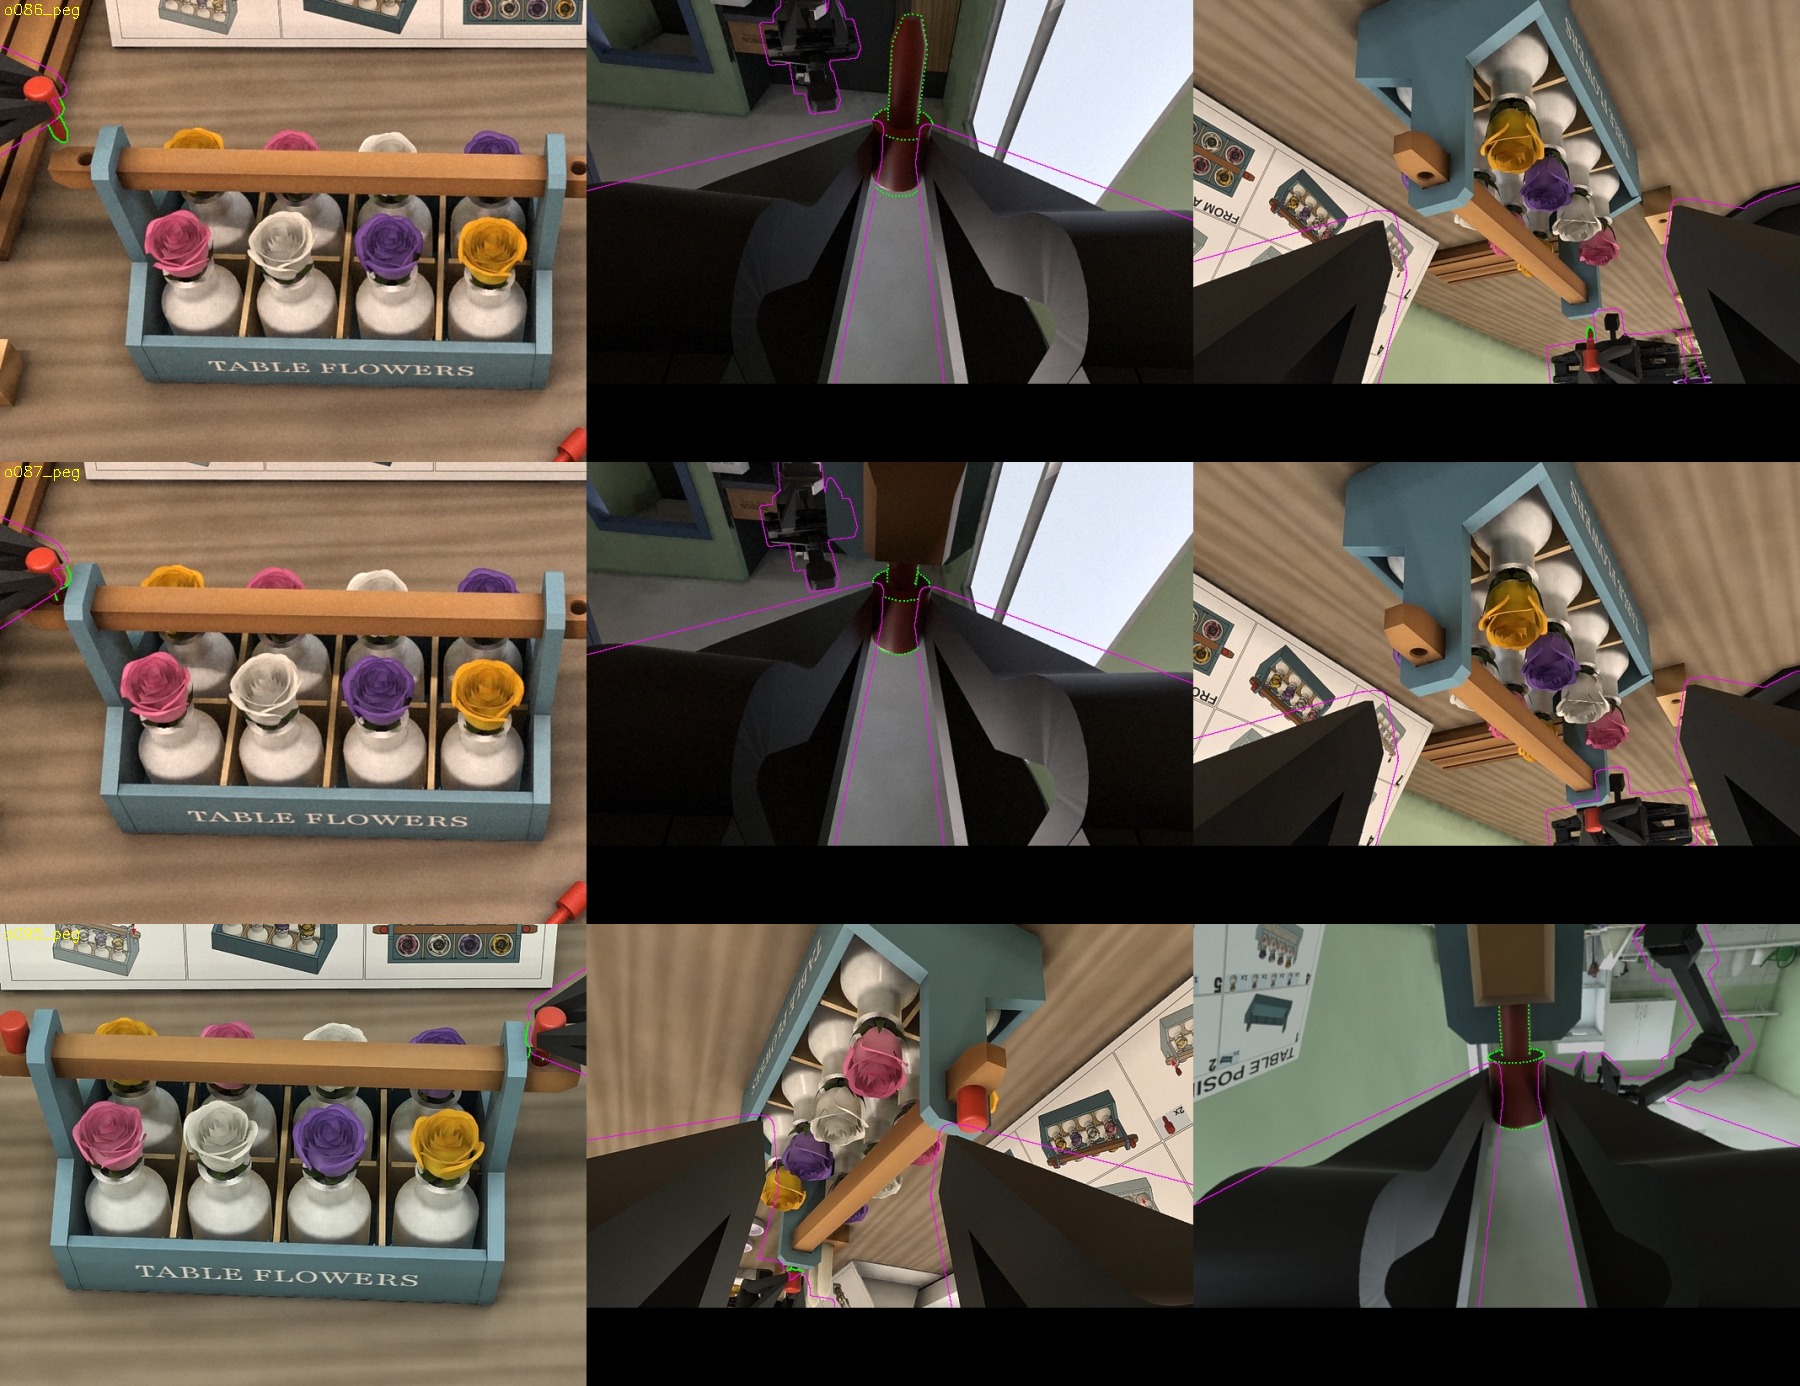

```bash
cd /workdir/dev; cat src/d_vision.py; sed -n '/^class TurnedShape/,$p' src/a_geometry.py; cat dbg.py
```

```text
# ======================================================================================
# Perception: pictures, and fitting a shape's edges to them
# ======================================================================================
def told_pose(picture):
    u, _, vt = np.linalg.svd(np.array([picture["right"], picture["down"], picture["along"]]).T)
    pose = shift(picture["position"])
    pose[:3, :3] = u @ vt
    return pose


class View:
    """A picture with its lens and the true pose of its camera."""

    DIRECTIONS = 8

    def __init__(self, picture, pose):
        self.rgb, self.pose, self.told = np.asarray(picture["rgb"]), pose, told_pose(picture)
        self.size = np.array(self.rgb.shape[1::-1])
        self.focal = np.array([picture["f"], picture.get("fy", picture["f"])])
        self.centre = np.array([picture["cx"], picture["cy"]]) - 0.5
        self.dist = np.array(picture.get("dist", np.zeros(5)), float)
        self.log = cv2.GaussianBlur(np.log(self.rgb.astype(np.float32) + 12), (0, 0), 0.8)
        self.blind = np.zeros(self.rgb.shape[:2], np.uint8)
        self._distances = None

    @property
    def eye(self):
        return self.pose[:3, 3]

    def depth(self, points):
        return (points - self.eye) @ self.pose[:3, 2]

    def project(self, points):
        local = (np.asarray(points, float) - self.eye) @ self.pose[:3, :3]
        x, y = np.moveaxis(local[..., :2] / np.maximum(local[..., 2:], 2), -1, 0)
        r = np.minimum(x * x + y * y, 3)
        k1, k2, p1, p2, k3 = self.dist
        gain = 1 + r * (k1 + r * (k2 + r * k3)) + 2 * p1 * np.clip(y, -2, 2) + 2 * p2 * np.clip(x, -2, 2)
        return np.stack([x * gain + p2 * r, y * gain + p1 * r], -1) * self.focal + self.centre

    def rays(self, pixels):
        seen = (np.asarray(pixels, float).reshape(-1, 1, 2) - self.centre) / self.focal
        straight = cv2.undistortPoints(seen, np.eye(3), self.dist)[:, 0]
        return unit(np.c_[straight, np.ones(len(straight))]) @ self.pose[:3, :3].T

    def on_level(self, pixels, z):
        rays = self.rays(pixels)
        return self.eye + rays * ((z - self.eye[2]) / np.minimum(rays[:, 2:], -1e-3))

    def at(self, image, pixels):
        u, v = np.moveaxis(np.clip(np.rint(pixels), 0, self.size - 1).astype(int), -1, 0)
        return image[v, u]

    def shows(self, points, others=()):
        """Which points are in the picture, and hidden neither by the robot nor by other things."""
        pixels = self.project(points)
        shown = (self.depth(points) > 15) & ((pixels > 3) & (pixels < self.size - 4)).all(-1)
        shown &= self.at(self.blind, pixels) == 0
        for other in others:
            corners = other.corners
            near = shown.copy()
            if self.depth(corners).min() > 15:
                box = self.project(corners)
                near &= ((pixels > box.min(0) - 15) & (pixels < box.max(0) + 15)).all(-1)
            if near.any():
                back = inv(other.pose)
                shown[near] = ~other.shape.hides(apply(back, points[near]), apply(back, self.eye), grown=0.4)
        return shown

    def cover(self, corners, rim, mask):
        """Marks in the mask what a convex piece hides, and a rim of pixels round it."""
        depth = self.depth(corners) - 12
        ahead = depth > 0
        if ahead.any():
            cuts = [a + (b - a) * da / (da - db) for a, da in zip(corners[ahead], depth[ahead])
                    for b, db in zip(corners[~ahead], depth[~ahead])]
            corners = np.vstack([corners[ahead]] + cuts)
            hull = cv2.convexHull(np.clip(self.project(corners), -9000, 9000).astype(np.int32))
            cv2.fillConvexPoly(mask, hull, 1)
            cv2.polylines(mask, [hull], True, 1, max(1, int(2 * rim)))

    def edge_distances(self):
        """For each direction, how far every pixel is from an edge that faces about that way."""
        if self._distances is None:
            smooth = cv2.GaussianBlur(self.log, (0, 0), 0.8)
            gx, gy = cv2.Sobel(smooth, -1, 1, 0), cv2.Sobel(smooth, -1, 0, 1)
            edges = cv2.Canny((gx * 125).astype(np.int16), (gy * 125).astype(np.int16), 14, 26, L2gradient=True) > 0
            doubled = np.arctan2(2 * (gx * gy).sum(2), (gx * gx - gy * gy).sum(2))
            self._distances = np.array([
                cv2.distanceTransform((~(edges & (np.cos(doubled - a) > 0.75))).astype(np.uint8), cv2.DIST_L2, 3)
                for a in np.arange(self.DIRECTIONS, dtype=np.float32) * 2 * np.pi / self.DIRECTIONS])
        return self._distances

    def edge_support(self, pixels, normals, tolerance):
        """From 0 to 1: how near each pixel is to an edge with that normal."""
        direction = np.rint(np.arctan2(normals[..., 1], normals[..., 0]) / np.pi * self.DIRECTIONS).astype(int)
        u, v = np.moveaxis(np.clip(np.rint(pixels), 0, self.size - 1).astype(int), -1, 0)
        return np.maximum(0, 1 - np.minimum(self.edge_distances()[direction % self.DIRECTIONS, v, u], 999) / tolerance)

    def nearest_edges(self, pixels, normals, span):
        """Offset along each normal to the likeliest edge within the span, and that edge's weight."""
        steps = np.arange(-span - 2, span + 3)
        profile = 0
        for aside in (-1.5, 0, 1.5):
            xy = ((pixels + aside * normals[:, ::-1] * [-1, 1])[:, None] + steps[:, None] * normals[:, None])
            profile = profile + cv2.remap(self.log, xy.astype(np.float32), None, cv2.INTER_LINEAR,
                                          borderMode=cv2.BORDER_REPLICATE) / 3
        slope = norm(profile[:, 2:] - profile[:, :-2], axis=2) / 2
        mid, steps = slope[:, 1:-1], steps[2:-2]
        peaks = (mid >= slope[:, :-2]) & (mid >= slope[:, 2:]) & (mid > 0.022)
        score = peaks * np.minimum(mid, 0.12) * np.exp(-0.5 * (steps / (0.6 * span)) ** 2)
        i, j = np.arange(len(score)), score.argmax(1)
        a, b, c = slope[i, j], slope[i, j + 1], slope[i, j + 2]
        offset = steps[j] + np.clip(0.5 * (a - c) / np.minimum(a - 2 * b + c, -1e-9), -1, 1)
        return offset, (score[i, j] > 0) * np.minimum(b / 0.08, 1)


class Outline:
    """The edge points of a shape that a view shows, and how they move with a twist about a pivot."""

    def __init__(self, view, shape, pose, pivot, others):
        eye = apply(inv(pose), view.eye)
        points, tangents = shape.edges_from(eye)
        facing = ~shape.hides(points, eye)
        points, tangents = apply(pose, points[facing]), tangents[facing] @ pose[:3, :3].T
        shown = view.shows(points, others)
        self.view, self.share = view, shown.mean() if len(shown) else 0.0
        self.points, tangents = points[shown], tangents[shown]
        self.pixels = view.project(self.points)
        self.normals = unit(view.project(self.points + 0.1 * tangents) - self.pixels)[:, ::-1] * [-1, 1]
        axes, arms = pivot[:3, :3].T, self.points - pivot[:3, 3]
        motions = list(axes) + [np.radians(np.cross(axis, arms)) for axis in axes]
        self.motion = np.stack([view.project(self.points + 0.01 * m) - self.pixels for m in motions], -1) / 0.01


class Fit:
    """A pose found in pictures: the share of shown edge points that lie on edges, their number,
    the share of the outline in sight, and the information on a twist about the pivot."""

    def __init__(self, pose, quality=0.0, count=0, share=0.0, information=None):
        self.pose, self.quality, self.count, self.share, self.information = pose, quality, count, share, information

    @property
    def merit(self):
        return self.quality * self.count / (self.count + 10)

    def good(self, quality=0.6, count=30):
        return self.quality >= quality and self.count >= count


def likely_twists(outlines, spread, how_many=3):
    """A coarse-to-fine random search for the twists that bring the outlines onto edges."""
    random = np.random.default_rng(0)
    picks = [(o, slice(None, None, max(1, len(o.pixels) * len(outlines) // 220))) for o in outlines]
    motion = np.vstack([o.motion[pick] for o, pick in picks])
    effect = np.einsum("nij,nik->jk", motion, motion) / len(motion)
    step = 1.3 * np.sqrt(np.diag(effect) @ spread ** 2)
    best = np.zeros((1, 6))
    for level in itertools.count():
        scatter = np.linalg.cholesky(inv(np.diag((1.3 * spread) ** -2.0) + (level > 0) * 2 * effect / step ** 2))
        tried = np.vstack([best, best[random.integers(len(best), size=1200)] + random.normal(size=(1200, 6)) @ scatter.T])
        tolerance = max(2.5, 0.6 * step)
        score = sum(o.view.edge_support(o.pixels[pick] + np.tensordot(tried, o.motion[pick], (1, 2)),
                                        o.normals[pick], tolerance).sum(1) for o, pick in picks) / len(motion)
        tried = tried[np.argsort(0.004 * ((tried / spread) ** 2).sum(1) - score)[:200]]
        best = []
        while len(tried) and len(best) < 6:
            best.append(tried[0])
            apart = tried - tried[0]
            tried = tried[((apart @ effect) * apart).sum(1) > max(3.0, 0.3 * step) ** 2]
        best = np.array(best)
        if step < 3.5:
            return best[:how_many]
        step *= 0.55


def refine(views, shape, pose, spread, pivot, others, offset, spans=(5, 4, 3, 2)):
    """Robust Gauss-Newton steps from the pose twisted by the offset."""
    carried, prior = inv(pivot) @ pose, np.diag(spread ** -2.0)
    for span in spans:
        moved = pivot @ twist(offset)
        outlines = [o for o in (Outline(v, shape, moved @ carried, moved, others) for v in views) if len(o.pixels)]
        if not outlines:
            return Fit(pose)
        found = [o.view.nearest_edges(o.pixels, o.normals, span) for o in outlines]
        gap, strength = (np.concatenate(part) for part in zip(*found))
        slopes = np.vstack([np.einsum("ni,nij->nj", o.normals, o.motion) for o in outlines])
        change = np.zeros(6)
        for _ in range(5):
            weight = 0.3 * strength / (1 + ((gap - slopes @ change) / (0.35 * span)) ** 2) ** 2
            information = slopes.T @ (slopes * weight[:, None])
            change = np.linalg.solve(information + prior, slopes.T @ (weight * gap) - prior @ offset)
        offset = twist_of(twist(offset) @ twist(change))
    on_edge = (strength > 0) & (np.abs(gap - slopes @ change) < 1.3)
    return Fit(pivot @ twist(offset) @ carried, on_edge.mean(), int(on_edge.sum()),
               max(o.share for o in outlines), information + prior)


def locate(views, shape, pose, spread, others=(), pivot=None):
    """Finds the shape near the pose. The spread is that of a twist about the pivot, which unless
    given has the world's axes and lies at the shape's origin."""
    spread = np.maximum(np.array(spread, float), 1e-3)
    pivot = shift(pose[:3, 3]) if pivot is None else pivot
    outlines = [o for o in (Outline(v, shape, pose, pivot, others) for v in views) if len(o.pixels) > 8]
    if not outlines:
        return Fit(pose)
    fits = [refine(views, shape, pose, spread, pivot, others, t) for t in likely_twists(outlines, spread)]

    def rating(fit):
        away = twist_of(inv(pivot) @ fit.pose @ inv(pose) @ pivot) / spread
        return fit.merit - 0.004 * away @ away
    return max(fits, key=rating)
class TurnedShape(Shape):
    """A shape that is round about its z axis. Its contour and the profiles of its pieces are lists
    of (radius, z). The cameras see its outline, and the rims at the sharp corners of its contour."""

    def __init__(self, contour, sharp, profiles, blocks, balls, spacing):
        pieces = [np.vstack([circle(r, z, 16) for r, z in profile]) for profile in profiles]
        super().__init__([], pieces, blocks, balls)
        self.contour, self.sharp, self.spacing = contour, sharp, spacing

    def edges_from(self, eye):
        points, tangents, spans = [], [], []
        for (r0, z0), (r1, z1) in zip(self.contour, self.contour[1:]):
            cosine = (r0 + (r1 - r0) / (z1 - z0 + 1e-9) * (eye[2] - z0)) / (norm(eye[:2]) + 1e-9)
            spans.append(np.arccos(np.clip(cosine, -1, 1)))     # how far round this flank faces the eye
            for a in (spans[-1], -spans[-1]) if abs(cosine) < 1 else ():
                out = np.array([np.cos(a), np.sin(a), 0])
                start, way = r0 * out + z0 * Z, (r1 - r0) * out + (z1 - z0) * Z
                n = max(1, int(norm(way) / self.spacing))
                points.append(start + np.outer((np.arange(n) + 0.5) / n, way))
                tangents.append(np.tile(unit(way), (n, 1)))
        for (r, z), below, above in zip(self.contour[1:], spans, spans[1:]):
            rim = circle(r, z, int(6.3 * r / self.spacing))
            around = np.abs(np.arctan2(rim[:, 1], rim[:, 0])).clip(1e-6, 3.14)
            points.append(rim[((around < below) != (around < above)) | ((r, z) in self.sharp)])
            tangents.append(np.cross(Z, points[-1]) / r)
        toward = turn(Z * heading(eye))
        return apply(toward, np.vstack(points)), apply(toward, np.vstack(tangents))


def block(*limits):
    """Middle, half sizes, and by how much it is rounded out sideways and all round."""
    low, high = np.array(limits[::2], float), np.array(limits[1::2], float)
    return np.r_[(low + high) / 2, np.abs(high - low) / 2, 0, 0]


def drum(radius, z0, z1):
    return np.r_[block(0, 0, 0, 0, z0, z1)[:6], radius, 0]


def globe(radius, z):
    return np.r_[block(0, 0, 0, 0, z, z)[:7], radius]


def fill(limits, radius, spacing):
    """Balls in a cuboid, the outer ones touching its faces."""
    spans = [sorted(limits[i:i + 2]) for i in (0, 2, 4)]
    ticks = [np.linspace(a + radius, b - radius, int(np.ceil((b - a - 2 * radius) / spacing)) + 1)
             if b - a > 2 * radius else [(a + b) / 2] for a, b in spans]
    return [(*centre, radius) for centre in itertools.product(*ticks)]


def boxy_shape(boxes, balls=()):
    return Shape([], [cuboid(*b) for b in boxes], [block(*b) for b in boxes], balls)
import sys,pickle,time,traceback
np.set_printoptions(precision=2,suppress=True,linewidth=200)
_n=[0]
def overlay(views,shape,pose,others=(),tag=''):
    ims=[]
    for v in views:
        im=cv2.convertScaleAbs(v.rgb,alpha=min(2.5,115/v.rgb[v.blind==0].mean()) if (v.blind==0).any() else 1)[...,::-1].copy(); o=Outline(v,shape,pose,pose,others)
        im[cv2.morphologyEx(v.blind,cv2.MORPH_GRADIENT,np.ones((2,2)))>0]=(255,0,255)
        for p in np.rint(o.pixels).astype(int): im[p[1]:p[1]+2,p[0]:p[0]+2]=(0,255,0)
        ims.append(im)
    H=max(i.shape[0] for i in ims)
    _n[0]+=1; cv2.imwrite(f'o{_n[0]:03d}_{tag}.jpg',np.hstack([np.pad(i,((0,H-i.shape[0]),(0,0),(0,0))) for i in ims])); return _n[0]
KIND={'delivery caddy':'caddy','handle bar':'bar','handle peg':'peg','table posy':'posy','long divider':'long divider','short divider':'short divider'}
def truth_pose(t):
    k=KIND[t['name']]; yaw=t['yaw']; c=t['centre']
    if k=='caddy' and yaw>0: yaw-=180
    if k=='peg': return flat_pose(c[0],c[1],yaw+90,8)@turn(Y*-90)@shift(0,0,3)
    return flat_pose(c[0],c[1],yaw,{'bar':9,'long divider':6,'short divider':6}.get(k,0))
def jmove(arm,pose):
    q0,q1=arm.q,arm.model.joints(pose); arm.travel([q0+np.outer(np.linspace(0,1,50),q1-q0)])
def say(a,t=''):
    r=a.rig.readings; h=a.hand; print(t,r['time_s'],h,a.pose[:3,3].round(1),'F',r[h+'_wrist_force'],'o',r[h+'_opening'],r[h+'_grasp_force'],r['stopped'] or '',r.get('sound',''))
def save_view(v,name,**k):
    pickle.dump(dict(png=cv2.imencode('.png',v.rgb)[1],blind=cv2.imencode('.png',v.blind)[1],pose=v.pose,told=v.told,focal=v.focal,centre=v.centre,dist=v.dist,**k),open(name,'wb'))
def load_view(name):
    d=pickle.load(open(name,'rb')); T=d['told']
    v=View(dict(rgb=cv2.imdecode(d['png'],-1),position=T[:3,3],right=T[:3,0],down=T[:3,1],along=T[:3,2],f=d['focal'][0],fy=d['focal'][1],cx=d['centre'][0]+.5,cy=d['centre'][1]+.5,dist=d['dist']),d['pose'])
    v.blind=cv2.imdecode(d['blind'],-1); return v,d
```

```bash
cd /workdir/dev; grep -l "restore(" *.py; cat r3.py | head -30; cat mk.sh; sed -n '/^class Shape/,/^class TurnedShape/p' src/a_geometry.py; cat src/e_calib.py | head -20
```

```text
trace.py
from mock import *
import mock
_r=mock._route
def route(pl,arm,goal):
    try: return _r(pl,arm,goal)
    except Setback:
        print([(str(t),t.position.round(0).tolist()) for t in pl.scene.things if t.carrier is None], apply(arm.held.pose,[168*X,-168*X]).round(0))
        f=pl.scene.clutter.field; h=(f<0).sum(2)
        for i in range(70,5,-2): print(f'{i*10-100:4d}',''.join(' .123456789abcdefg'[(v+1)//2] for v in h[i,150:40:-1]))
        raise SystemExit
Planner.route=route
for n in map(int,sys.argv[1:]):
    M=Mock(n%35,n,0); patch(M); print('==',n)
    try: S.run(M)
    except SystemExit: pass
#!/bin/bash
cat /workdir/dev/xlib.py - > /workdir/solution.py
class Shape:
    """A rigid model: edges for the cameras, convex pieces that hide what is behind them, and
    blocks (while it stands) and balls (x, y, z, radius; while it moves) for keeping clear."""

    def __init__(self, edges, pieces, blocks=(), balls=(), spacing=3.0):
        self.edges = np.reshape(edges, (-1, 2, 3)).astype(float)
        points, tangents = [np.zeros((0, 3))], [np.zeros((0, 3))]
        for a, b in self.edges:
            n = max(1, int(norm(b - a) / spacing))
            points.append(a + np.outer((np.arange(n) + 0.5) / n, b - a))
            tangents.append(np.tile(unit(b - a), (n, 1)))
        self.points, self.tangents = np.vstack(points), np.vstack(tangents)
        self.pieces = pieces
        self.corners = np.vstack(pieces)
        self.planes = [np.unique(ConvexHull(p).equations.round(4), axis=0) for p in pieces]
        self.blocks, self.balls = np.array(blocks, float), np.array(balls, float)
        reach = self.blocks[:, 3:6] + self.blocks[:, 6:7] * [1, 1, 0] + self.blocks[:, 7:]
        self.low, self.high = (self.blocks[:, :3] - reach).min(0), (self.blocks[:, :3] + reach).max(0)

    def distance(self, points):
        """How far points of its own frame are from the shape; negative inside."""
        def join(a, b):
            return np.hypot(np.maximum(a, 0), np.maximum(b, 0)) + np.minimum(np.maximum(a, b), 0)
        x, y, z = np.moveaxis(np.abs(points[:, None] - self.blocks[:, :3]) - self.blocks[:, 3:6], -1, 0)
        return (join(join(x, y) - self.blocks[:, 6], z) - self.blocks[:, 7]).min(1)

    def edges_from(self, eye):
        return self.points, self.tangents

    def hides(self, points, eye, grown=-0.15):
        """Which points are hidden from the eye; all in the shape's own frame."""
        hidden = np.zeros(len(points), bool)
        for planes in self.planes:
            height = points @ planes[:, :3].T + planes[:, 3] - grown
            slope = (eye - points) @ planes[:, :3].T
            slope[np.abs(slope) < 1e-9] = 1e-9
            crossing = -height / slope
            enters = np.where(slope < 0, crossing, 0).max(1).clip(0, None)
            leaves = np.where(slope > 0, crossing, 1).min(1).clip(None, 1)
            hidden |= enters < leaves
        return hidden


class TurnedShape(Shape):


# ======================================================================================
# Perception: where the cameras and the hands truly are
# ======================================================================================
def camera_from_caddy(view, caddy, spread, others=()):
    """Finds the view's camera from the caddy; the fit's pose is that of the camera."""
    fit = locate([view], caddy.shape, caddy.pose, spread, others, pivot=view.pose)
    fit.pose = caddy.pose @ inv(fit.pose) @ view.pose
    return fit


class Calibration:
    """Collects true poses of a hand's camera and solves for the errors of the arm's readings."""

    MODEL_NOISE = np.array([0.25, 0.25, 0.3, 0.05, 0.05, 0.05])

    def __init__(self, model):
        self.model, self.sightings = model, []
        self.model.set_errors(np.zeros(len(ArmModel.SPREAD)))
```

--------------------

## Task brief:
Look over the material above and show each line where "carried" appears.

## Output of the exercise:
    carried, prior = inv(pivot) @ pose, np.diag(spread ** -2.0)
        outlines = [o for o in (Outline(v, shape, moved @ carried, moved, others) for v in views) if len(o.pixels)]
    return Fit(pivot @ twist(offset) @ carried, on_edge.mean(), int(on_edge.sum()),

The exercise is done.